In New South Wales, the worst affected state in Australia's latest COVID outbreak, the case tally has climbed to nearly 200 since the first infection was reported on June 16, involving a limousine driver who transported overseas airline crew. And the virus spread to other regions, with several cases reported from various places.

Terry Nolan, head of Vaccine and Immunisation Research Group at the Melbourne-based Doherty Institute, said recently that the slow pace of the rollout risked damaging public confidence.

Speaking on the Australian Broadcasting Corporation's Four Corners television program, he said: "If we look like we're slow, if we look like we are taking our time, if we look like we don't really know how well we are doing against our performance expectations … would that fill me with confidence as a citizen?
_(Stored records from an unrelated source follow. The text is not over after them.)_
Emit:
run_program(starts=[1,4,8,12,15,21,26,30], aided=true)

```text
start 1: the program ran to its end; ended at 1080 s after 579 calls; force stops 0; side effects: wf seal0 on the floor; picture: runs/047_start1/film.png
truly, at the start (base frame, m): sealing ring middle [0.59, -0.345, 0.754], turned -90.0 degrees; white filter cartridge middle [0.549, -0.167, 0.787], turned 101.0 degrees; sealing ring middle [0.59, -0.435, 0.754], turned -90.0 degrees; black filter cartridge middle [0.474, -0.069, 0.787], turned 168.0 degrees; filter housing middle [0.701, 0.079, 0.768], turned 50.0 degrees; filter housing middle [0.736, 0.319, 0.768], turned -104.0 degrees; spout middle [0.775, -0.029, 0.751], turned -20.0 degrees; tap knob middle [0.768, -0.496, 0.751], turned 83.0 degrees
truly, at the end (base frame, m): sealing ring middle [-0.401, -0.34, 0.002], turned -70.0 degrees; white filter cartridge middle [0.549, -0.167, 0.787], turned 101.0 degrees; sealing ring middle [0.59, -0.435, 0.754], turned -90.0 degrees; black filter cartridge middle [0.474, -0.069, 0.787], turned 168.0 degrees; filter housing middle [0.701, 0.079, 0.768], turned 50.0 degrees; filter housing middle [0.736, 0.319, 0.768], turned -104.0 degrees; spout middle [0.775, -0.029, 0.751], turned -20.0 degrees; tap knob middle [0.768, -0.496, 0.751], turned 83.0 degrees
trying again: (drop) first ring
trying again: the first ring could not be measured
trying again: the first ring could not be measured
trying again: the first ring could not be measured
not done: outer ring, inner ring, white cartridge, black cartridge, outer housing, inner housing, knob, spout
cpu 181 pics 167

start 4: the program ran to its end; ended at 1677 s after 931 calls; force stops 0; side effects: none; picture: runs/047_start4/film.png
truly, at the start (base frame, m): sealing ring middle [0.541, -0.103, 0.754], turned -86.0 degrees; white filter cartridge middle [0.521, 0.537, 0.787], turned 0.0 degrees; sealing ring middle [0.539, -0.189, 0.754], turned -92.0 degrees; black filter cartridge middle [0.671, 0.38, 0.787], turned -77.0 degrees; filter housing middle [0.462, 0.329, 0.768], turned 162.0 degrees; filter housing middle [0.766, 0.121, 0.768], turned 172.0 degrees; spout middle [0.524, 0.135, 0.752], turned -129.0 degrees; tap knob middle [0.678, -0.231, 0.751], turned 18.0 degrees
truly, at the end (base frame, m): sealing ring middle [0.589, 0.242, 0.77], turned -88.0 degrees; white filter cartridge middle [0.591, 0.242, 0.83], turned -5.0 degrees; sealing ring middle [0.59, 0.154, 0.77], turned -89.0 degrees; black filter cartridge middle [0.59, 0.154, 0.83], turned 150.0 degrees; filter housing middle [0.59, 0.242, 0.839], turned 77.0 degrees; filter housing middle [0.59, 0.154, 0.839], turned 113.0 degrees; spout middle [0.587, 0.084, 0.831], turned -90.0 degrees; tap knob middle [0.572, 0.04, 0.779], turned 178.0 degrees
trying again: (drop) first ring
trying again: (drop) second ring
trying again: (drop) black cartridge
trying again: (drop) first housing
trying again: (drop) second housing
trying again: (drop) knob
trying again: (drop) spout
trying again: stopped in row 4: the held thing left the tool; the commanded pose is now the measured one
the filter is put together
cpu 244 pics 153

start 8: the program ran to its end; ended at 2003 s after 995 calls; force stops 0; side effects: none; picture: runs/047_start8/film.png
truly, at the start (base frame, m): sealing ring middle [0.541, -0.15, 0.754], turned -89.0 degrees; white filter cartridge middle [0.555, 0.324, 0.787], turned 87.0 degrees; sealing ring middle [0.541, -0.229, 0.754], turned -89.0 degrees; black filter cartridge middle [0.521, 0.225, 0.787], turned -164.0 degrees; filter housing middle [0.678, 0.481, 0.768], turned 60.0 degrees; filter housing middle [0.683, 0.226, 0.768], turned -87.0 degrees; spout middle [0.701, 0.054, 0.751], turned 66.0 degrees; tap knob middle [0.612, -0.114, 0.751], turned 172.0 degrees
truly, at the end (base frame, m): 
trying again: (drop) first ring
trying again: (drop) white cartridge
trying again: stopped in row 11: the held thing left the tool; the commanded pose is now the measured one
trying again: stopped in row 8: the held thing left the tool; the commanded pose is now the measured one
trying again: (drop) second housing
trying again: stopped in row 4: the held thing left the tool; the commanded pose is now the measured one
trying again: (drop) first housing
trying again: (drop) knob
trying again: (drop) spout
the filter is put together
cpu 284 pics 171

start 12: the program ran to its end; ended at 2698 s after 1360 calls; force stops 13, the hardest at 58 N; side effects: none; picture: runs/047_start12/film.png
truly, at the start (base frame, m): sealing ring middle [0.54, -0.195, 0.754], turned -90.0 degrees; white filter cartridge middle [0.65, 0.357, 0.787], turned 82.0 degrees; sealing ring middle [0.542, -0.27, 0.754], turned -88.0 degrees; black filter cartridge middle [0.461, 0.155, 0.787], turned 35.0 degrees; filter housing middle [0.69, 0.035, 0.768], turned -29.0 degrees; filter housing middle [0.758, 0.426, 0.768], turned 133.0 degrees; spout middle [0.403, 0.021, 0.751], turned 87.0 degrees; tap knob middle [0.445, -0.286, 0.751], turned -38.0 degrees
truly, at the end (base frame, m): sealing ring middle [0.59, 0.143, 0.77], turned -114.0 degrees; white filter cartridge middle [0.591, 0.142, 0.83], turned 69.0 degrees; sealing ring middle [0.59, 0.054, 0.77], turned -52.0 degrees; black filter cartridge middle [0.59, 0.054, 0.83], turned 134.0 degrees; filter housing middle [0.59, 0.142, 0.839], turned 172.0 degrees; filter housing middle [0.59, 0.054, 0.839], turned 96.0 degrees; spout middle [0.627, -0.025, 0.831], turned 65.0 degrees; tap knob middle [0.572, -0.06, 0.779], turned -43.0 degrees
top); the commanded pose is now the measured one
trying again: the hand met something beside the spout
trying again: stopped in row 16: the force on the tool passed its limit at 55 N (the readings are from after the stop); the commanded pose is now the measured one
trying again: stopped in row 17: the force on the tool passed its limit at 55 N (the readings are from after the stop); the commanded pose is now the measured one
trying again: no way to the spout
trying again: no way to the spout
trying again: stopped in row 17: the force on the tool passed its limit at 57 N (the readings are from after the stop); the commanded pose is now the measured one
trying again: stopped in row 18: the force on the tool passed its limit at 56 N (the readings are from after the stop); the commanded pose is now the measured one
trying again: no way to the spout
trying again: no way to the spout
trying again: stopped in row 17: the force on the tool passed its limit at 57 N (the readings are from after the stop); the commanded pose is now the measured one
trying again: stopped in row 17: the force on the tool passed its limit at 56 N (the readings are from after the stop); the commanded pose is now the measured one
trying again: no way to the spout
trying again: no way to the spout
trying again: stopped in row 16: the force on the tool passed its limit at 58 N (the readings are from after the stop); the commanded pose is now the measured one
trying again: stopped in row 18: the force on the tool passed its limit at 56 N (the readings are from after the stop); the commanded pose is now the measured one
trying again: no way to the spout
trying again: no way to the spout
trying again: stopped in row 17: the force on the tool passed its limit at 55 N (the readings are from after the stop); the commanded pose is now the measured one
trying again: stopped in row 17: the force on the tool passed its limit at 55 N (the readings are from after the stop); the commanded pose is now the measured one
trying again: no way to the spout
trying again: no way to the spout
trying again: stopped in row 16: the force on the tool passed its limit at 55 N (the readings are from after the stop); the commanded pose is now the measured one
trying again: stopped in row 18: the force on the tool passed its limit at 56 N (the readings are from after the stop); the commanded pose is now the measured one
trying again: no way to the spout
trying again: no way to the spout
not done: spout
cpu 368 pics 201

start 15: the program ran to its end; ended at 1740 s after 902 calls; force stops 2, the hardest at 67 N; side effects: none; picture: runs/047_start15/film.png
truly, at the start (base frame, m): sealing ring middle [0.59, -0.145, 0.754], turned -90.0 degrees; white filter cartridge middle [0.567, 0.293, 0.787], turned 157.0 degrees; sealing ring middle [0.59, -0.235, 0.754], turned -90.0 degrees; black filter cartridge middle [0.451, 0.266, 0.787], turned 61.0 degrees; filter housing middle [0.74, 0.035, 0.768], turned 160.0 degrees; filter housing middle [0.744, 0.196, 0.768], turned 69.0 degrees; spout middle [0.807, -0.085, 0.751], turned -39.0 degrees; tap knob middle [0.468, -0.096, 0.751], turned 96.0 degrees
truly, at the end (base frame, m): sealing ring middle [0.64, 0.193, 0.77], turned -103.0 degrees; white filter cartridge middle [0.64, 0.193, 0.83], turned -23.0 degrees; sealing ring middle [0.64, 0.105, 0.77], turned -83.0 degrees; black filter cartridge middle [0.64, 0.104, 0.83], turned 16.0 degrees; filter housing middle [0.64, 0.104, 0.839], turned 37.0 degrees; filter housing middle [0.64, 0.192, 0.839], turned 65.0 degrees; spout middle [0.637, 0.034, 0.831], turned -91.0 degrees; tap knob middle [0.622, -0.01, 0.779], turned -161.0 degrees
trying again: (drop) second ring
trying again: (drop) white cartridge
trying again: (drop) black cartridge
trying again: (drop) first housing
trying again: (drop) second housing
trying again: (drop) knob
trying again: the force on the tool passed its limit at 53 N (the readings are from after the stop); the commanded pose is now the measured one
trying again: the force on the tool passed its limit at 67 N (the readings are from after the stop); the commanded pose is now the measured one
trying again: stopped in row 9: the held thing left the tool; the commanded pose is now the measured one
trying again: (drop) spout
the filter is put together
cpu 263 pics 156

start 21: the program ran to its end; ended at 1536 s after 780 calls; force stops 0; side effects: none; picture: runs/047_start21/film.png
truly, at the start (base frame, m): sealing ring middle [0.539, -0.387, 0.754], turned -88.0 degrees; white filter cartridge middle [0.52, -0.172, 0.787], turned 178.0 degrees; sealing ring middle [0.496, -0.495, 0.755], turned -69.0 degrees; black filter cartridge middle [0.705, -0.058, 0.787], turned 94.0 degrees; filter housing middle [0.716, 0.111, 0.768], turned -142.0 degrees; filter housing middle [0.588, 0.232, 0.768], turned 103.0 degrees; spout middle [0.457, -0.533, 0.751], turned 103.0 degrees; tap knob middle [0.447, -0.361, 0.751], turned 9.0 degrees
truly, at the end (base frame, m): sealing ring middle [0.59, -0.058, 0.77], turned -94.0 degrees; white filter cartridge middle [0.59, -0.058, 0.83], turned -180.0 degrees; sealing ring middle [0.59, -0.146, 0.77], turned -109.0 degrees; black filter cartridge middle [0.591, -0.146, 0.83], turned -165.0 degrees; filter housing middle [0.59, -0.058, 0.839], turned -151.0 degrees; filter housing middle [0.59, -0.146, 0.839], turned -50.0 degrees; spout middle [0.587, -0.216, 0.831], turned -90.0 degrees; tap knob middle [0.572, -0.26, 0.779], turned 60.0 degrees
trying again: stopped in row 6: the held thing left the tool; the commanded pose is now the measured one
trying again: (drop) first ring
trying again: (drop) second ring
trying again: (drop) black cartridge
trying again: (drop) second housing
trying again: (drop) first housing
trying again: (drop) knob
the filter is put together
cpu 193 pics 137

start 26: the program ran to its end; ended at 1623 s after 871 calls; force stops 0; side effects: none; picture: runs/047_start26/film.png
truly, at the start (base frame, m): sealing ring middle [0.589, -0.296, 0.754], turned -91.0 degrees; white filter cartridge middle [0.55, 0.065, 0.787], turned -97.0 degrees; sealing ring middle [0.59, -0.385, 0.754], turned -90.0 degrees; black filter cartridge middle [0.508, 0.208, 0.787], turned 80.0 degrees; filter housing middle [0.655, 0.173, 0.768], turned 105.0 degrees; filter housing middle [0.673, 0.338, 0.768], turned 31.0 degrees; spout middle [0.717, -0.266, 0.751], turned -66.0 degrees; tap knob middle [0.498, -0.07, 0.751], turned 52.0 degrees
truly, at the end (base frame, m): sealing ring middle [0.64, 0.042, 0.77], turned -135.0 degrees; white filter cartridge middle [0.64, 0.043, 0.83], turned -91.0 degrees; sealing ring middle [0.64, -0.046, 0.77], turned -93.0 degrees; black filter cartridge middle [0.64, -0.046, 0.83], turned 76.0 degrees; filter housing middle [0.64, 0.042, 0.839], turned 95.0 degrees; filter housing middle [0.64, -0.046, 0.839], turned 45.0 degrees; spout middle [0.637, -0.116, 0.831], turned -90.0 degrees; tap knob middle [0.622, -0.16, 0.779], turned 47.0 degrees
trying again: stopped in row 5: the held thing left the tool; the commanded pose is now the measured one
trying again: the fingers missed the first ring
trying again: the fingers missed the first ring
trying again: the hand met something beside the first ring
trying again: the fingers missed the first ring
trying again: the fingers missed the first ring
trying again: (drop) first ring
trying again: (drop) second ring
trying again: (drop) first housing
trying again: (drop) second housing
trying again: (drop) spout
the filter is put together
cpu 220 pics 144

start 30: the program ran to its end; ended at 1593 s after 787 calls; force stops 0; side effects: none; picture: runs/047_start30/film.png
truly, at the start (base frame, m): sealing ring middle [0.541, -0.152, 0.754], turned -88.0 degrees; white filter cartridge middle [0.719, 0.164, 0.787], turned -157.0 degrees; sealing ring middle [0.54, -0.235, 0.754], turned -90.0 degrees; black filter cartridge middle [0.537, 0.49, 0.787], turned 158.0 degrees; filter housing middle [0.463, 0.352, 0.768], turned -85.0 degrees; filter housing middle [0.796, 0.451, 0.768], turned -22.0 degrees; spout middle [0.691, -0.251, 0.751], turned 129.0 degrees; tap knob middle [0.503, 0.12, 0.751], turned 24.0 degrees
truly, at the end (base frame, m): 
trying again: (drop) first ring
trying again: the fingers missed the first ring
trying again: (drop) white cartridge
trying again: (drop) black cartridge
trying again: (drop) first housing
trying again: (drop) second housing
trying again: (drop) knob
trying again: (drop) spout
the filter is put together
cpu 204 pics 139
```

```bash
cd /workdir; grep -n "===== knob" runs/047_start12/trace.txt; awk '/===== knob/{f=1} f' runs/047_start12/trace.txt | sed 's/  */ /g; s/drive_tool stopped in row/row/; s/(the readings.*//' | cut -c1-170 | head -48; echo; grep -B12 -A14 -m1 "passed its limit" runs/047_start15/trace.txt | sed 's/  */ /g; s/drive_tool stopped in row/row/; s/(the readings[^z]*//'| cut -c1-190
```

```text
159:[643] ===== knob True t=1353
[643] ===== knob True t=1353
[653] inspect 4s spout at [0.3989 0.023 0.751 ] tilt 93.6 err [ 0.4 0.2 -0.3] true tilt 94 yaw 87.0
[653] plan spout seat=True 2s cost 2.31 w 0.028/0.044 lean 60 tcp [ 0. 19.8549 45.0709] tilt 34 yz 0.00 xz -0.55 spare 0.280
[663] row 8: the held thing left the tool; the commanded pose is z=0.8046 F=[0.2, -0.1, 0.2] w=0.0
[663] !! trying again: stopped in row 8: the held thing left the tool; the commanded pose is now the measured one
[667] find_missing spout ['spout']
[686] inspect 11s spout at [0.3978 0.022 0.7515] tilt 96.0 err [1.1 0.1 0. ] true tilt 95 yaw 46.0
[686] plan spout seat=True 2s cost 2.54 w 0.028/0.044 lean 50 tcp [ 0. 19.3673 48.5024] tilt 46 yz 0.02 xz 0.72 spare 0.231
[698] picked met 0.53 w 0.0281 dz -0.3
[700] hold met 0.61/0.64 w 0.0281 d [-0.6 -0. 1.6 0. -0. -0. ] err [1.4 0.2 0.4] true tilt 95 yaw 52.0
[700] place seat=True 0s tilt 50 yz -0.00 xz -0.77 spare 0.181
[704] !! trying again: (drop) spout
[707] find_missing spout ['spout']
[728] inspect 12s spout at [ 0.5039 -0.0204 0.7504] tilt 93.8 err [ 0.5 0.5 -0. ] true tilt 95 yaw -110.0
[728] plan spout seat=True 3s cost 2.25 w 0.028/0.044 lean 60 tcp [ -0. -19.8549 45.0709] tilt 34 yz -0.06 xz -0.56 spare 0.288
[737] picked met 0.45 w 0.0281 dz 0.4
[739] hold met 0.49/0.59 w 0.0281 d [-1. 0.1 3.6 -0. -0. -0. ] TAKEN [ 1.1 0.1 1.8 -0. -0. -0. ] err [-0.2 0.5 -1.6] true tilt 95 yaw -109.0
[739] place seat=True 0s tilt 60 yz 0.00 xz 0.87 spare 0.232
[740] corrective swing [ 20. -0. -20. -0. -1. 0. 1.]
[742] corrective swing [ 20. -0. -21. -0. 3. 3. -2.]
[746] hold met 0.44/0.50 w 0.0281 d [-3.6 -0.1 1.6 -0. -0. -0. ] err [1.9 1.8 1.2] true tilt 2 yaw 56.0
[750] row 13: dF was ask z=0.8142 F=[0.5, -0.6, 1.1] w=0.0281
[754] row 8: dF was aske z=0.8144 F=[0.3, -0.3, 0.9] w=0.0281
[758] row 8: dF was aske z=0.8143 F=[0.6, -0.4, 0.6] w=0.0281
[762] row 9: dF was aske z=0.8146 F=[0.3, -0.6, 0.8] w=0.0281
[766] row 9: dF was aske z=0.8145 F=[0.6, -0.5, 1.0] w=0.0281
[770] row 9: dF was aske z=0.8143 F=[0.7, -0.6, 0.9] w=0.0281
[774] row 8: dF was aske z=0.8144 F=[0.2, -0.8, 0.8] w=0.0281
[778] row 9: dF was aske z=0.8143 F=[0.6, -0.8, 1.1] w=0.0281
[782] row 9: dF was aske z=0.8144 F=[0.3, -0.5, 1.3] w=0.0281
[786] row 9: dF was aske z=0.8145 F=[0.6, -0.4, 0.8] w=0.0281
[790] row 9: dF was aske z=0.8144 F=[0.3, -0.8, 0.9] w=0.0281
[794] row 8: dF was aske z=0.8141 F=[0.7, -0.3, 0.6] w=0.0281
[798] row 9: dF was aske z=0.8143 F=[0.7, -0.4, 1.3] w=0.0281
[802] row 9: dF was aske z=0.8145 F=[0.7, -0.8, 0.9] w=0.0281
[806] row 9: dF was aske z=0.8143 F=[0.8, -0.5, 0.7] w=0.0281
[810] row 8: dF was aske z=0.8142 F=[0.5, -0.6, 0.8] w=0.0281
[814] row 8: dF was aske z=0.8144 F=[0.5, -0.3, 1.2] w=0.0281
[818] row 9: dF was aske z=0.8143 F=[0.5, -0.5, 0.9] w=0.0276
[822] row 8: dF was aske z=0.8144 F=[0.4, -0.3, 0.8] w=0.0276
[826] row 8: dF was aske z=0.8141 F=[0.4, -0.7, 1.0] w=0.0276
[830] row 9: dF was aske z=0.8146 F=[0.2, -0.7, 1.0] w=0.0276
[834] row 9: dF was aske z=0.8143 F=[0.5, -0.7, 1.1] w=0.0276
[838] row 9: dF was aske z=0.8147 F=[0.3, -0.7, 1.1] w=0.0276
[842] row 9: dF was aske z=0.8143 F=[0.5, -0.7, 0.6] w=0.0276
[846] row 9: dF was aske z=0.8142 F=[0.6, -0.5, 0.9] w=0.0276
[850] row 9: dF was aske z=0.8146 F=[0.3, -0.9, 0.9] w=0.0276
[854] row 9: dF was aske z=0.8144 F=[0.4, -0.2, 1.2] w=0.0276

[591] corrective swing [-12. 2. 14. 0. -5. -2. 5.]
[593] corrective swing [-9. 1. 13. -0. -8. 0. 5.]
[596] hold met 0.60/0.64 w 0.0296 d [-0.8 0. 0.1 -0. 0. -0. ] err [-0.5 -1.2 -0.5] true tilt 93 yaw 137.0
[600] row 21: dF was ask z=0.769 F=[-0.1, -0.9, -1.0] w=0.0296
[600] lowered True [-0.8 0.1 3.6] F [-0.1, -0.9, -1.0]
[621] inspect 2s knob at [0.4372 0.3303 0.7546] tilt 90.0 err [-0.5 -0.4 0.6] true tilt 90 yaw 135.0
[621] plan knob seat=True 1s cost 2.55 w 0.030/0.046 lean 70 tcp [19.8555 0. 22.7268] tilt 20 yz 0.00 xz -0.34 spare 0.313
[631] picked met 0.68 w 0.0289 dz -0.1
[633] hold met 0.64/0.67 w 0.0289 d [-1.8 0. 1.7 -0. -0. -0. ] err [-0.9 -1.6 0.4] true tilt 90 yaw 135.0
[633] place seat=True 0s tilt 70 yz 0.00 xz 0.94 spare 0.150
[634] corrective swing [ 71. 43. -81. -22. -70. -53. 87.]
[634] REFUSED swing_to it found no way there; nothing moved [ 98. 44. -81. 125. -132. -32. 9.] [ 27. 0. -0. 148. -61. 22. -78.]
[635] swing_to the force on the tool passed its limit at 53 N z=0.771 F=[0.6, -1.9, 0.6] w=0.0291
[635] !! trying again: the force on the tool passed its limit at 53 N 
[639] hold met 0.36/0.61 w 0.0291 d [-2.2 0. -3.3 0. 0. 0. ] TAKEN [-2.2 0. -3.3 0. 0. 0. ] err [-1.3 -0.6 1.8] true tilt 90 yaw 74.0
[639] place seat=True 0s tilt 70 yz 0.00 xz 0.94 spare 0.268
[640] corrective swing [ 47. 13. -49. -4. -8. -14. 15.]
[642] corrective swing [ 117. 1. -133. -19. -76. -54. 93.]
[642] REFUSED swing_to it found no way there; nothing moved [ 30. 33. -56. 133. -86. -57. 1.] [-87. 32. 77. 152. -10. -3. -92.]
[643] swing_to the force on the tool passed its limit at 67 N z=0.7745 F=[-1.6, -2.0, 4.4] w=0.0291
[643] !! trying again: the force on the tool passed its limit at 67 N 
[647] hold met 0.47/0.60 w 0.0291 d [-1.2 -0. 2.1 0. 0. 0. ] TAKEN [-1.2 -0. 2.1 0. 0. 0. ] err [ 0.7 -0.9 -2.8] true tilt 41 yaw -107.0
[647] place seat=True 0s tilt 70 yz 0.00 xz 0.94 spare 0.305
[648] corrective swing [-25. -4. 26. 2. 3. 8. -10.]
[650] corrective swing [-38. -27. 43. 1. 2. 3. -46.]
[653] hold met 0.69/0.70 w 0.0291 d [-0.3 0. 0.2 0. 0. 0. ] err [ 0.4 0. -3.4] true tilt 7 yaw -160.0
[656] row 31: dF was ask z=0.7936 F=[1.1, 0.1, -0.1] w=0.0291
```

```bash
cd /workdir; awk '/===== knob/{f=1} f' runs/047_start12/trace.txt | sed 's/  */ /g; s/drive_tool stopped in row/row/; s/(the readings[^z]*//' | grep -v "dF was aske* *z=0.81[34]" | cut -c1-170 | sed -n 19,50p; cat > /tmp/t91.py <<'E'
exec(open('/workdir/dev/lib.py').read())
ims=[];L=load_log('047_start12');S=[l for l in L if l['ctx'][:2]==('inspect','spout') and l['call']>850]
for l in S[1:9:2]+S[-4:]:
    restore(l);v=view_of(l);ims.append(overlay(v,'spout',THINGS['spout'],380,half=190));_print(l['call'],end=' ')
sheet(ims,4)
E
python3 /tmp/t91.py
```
Absolutely not."

Hassan Vally, an epidemiologist and senior lecturer at La Trobe University in Melbourne, says it is easy in hindsight to criticize.

"The government started well enough," he said. "It ordered two or three times more vaccines than was needed. But then we had the Queensland University/CSL vaccine failure in December last year, Pfizer cutting the number of doses to Australia and the AstraZeneca blood clotting issue.

In December last year, the University of Queensland and biotech company CSL announced that were abandoning joint clinical trials of a COVID-19 vaccine as trial participants returned false positive HIV test results.

As for AstraZeneca, Vally was referring to reports that emerged earlier this year of some recipients of the firm's vaccines developing a blood-clotting disorder.

"All these factors just played into an already exceedingly difficult situation. Today, if all things were equal, we should be up where the UK is in terms of fully vaccinated people," said Vally."Our way out of this now is to get more people vaccinated."

Analysts noted that Australia bet on several vaccine options but not all the bets paid off. The government is now waging a campaign aimed at addressing vaccine hesitancy among the public and boosting inoculations.

Prime Minister Morrison announced on June 28 that AstraZeneca jabs can now be requested by anyone under age 40 in a major change to the vaccine program.

The announcement saw a quick rebuke from the Australian Medical Association which said: "The advice from the independent Australian Technical Advisory Group on Immunisation that Pfizer is the preferred vaccine for under-60s due to an increased risk of rare clotting events linked to the AstraZeneca jab is unchanged".

Queensland Premier Annastacia Palaszczuk and West Australia Premier Mark McGowan have both spoken out against advice issued by Morrison, saying they do not believe the under-40s should be given the AstraZeneca vaccine.

Cassandra Berry, a professor in viral immunology at Murdoch University, Perth, said: "The risk of an adverse side effect of blood clotting is about 100-times higher with COVID-19 than the normal population not exposed to the virus."

With a small group of Australians fully vaccinated "we are in a precarious position", she said. "The highly transmissible Delta variant (poses) a greater danger than ever before during the pandemic."